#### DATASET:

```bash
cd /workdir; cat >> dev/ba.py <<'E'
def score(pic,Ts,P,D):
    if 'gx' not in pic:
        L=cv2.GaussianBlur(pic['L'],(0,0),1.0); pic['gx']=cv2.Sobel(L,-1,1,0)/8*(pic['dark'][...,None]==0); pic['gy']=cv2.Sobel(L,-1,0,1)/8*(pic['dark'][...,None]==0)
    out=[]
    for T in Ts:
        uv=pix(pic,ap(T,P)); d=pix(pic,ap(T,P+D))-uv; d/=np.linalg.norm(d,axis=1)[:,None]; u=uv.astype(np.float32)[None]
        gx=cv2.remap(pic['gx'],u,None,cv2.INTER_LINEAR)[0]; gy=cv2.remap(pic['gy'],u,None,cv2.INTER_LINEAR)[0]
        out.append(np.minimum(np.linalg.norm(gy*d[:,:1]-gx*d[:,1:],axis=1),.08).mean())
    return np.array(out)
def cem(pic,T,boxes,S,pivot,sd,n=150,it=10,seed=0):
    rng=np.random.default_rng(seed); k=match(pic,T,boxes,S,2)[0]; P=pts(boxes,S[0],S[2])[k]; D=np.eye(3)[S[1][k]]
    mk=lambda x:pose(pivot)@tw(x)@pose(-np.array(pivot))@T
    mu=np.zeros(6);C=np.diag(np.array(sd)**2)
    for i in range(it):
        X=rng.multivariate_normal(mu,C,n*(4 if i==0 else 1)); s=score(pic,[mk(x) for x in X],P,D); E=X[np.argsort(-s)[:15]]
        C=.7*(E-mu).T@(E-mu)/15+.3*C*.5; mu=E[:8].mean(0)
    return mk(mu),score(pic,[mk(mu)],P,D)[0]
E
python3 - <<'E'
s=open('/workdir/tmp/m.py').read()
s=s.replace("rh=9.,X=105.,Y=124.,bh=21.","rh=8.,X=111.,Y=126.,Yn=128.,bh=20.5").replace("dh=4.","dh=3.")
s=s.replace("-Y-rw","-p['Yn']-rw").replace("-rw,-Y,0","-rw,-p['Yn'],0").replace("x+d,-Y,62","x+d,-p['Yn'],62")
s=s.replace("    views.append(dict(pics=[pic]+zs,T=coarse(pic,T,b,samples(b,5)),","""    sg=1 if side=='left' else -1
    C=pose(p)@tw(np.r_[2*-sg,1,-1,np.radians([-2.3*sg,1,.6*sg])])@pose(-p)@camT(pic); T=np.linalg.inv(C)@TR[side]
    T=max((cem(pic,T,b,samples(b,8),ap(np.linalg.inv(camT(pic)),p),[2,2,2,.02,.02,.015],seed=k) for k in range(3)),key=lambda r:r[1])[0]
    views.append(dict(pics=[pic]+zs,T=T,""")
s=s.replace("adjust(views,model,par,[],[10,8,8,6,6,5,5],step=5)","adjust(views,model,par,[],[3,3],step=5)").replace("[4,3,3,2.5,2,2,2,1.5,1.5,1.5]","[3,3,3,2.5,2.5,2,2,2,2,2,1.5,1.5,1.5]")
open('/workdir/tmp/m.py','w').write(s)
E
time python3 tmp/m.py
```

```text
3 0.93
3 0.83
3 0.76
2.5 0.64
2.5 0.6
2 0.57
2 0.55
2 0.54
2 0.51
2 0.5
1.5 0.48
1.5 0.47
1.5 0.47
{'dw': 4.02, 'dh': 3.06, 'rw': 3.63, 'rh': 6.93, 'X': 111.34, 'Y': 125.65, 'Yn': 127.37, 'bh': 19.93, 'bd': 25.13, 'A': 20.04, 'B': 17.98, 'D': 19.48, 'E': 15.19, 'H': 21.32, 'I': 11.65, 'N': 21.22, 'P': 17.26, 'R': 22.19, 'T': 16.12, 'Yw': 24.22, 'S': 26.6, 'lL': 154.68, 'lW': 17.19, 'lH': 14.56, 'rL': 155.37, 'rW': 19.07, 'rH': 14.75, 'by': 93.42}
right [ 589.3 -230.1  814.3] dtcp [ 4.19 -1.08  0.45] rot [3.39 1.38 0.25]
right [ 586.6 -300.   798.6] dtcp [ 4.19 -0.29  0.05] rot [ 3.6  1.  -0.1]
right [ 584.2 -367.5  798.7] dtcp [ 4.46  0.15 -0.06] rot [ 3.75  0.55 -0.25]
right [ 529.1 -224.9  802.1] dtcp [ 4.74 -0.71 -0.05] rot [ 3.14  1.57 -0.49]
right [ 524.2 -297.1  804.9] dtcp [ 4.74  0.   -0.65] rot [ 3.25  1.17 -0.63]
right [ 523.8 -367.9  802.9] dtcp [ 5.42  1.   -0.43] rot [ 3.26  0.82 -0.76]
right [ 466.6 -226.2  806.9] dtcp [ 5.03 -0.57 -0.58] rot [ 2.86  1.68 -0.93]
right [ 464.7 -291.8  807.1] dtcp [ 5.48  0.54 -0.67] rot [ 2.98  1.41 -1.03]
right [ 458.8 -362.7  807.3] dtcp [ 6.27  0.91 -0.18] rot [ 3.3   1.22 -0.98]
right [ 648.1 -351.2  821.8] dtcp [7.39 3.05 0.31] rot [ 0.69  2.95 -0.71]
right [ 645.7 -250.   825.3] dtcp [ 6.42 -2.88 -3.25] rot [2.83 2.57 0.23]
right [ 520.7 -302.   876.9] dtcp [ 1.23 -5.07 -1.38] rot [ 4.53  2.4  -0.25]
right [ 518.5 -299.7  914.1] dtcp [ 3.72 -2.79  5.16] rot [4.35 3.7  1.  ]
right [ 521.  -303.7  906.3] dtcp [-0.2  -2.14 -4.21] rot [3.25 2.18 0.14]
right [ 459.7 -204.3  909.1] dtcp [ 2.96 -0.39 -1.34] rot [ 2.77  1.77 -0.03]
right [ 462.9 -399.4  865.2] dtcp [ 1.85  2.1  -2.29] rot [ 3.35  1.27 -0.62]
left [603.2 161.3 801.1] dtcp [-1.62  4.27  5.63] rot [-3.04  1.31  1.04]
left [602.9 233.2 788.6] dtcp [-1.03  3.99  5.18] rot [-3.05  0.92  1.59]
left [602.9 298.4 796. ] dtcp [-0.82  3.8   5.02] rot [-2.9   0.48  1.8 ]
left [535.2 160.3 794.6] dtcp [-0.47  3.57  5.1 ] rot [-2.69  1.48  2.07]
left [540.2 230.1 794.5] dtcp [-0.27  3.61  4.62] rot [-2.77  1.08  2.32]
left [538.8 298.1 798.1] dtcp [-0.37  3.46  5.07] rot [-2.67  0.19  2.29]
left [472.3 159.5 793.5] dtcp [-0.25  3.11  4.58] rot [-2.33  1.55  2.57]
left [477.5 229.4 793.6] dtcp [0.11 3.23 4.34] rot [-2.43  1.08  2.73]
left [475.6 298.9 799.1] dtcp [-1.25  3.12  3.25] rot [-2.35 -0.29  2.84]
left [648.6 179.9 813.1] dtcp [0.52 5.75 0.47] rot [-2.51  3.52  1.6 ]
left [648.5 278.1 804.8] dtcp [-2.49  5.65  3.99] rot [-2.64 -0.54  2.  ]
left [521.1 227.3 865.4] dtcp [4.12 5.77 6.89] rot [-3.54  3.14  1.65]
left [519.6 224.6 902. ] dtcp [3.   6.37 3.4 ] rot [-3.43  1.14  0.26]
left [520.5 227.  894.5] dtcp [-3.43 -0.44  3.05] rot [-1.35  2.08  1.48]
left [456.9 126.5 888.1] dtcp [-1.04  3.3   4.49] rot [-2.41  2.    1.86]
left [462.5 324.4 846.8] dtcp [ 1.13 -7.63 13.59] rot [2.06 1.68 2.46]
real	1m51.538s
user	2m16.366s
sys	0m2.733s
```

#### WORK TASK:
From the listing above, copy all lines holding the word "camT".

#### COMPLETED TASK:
    C=pose(p)@tw(np.r_[2*-sg,1,-1,np.radians([-2.3*sg,1,.6*sg])])@pose(-p)@camT(pic); T=np.linalg.inv(C)@TR[side]
    T=max((cem(pic,T,b,samples(b,8),ap(np.linalg.inv(camT(pic)),p),[2,2,2,.02,.02,.015],seed=k) for k in range(3)),key=lambda r:r[1])[0]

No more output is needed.